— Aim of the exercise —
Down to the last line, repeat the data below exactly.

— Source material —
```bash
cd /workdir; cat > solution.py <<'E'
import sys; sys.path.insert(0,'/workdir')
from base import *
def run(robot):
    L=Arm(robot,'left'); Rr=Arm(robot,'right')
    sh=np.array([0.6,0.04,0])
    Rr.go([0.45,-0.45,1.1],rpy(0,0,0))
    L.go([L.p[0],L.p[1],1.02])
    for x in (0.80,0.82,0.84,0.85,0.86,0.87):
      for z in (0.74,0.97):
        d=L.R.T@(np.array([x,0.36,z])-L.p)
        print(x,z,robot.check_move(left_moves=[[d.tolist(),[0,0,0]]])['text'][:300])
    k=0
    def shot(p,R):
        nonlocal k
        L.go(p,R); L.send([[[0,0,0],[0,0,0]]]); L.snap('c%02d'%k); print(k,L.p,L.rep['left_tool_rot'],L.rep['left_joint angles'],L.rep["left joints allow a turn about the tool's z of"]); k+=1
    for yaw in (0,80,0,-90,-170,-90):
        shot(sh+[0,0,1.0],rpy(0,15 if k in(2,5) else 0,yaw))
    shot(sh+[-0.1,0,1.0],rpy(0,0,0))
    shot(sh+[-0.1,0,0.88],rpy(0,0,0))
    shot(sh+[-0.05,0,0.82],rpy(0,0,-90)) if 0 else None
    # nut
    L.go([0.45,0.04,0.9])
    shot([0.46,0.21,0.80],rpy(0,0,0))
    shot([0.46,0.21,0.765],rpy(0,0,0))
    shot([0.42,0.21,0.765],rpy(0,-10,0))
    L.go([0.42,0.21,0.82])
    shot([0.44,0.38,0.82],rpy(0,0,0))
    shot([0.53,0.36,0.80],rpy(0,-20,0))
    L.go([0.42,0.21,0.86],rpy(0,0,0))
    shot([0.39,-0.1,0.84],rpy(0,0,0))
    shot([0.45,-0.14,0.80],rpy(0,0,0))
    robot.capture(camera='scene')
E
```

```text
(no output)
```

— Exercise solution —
```bash
cd /workdir; cat > solution.py <<'E'
import sys; sys.path.insert(0,'/workdir')
from base import *
def run(robot):
    L=Arm(robot,'left'); Rr=Arm(robot,'right')
    sh=np.array([0.6,0.04,0])
    Rr.go([0.45,-0.45,1.1],rpy(0,0,0))
    L.go([L.p[0],L.p[1],1.02])
    for x in (0.80,0.82,0.84,0.85,0.86,0.87):
      for z in (0.74,0.97):
        d=L.R.T@(np.array([x,0.36,z])-L.p)
        print(x,z,robot.check_move(left_moves=[[d.tolist(),[0,0,0]]])['text'][:300])
    k=0
    def shot(p,R):
        nonlocal k
        L.go(p,R); L.send([[[0,0,0],[0,0,0]]]); L.snap('c%02d'%k); print(k,L.p,L.rep['left_tool_rot'],L.rep['left_joint angles'],L.rep["left joints allow a turn about the tool's z of"]); k+=1
    for yaw in (0,80,0,-90,-170,-90):
        shot(sh+[0,0,1.0],rpy(0,15 if k in(2,5) else 0,yaw))
    shot(sh+[-0.1,0,1.0],rpy(0,0,0))
    shot(sh+[-0.1,0,0.88],rpy(0,0,0))
    shot(sh+[-0.05,0,0.82],rpy(0,0,-90)) if 0 else None
    # nut
    L.go([0.45,0.04,0.9])
    shot([0.46,0.21,0.80],rpy(0,0,0))
    shot([0.46,0.21,0.765],rpy(0,0,0))
    shot([0.42,0.21,0.765],rpy(0,-10,0))
    L.go([0.42,0.21,0.82])
    shot([0.44,0.38,0.82],rpy(0,0,0))
    shot([0.53,0.36,0.80],rpy(0,-20,0))
    L.go([0.42,0.21,0.86],rpy(0,0,0))
    shot([0.39,-0.1,0.84],rpy(0,0,0))
    shot([0.45,-0.14,0.80],rpy(0,0,0))
    robot.capture(camera='scene')
E
```

```text
(no output)
```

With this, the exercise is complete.